Cet impératif de « reporting » pose la question de l’efficacité, du flicage, mais aussi et surtout de la liberté d’exercice de son métier, de l’autonomie des travailleurs. Pour vérifier et mesurer scrupuleusement l’efficacité du travail, pour connaître ce qui ne va pas ou ce qui pourrait aller mieux, il faut nécessairement en passer par le décorticage de celui-ci, la décomposition méthodique des tâches… Là où auparavant on demandait à un employé d’atteindre un point B depuis le point A, on lui apprend désormais à marcher : comment il doit mettre un pied devant l’autre, comment se décompose le mouvement de la marche, par quelles étapes successives il doit passer… A l’arrivée, on lui demande non seulement d’être parvenu au point B mais également de prouver par une multitude d’indicateurs qu’il s’est bien déhanché de la façon qu’on attendait.

Ces emplois de bureaux suivent en fin de compte le chemin des emplois industriels : on assiste à leur taylorisation.

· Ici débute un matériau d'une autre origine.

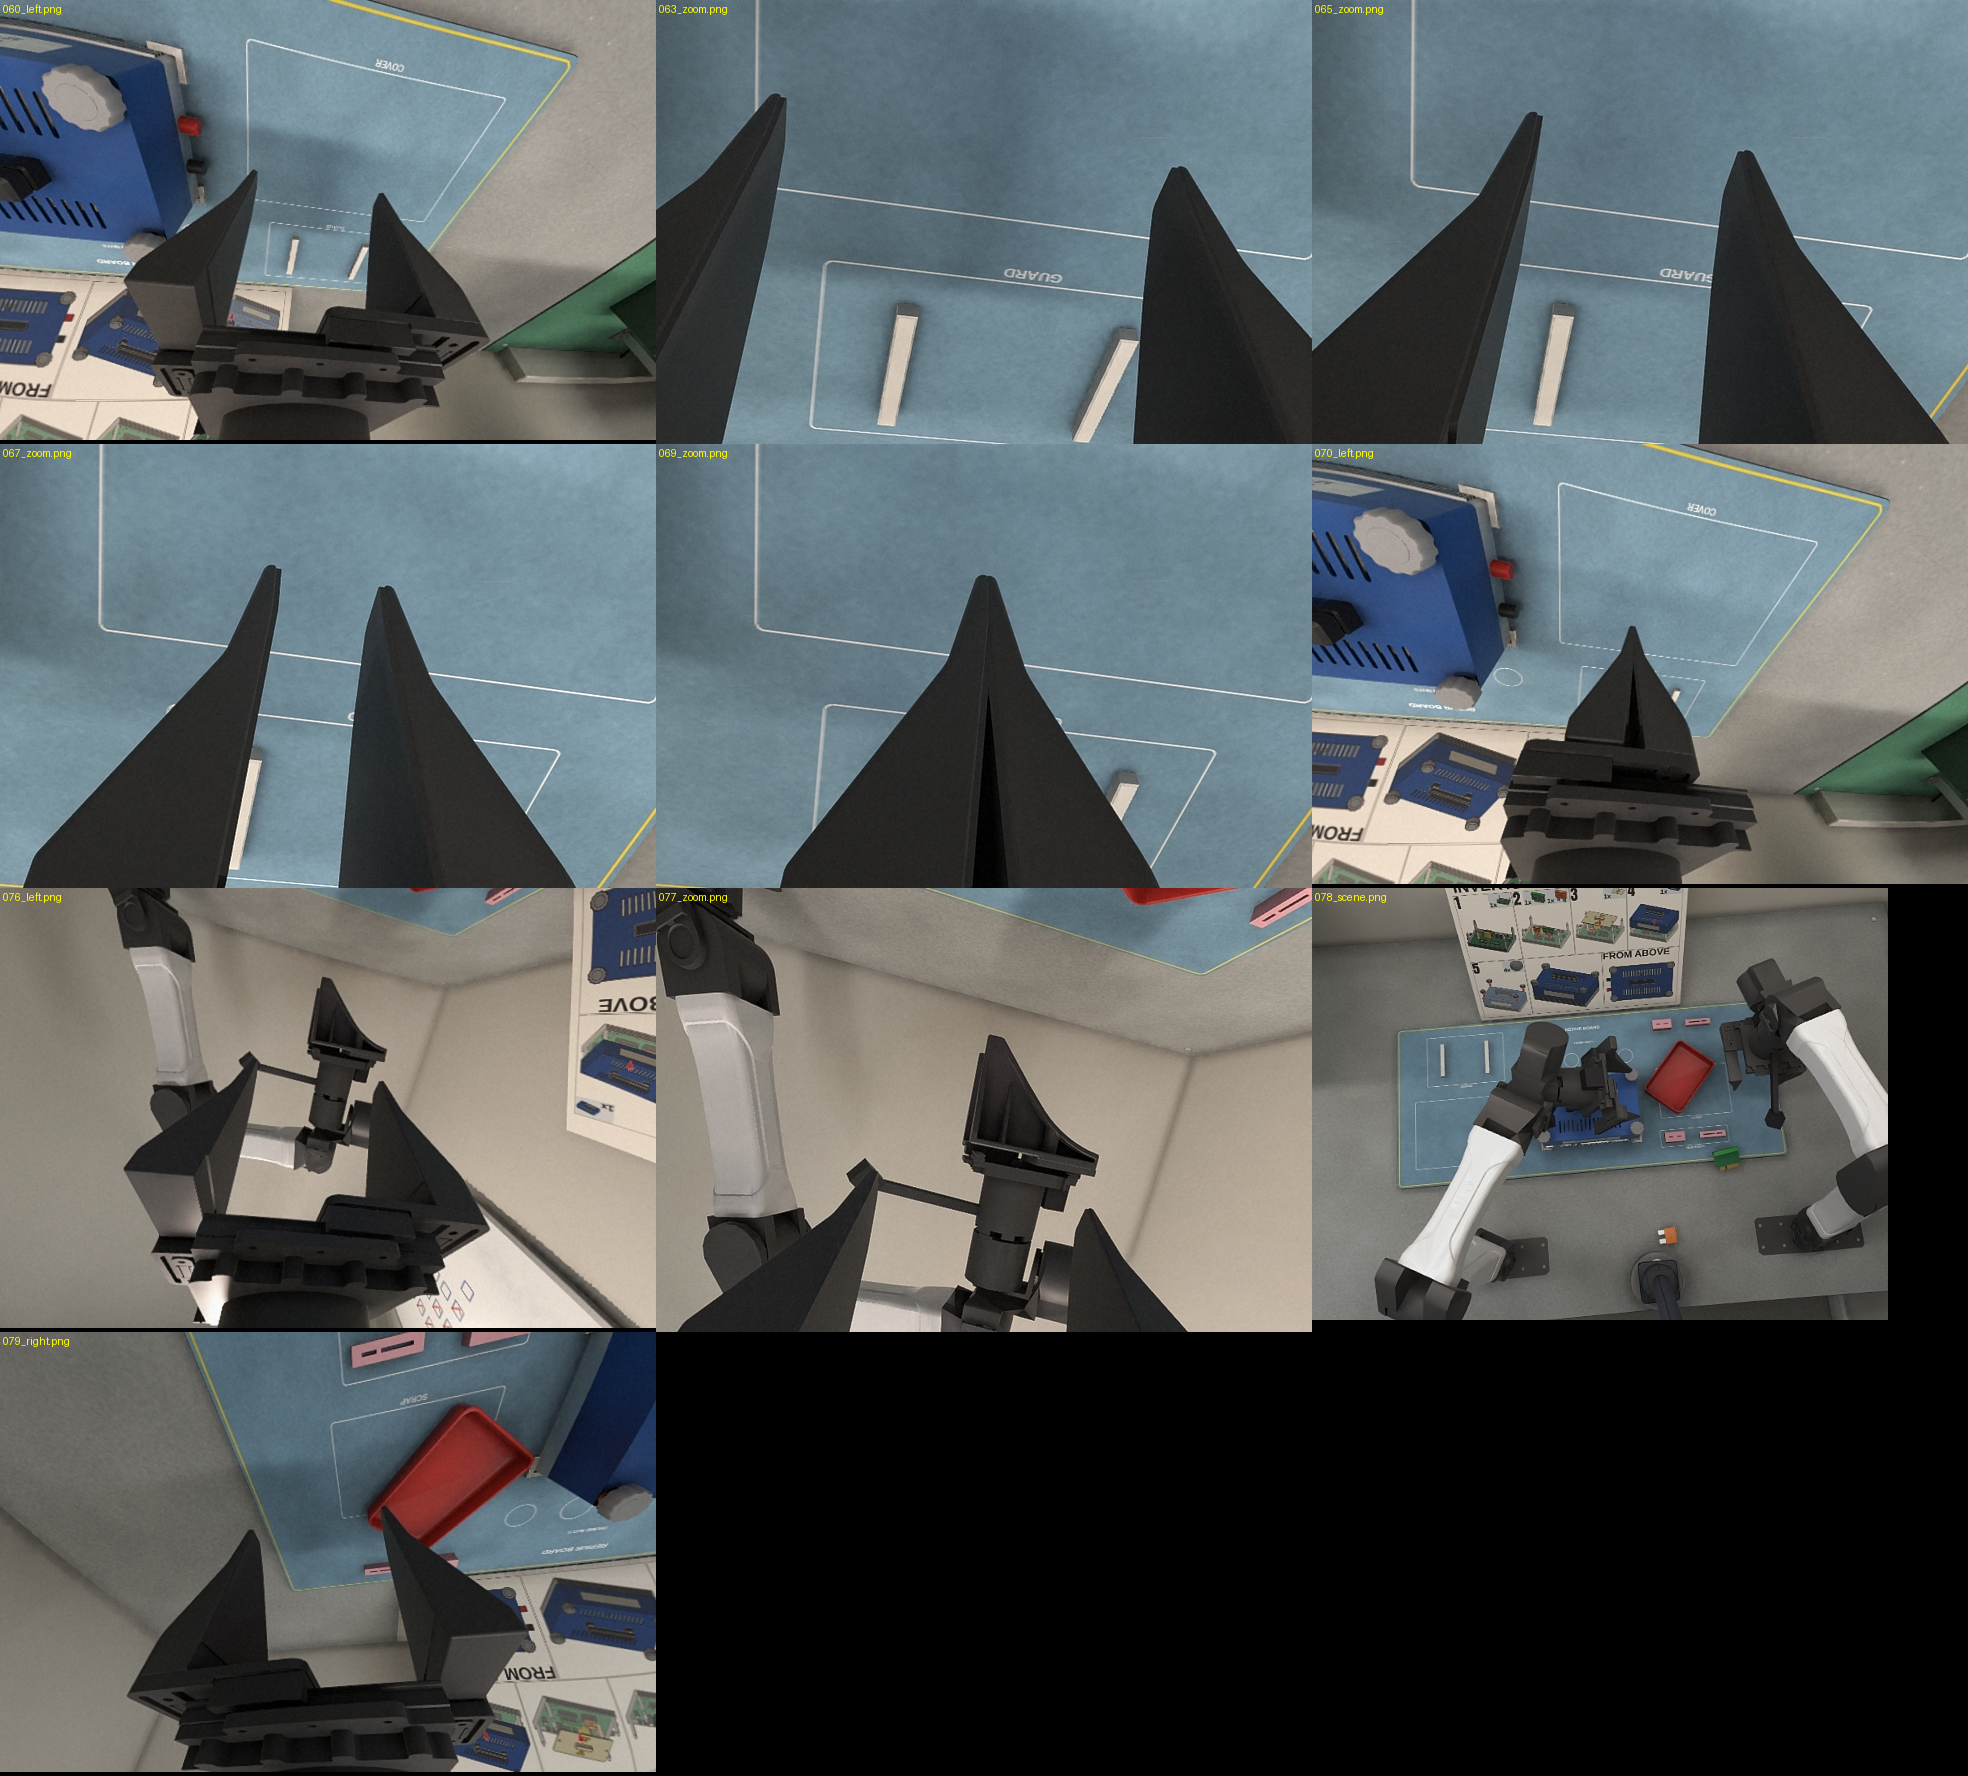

Les tâches s’industrialisent ; le métier des employés qualifiés revient de plus en plus à appliquer une feuille de route prédéfinie qui déroule chaque tâche en une série d’actions à opérer dans le bon ordre ; le savoir-faire que ces tâches contiennent réside de moins en moins dans le salarié qui les réalise et de plus en plus dans les méthodes et standards définis par l’entreprise. De ces personnes qualifiées, on n’attend plus la qualité mais la quantité : reproduire en masse le niveau de qualité conçu par l’entreprise et contrôlé par celle-ci en temps réel.

On peut imaginer que l’automatisation de ces emplois de bureau sera beaucoup plus facile et plus rapide qu’elle ne le fut pour l’industrie.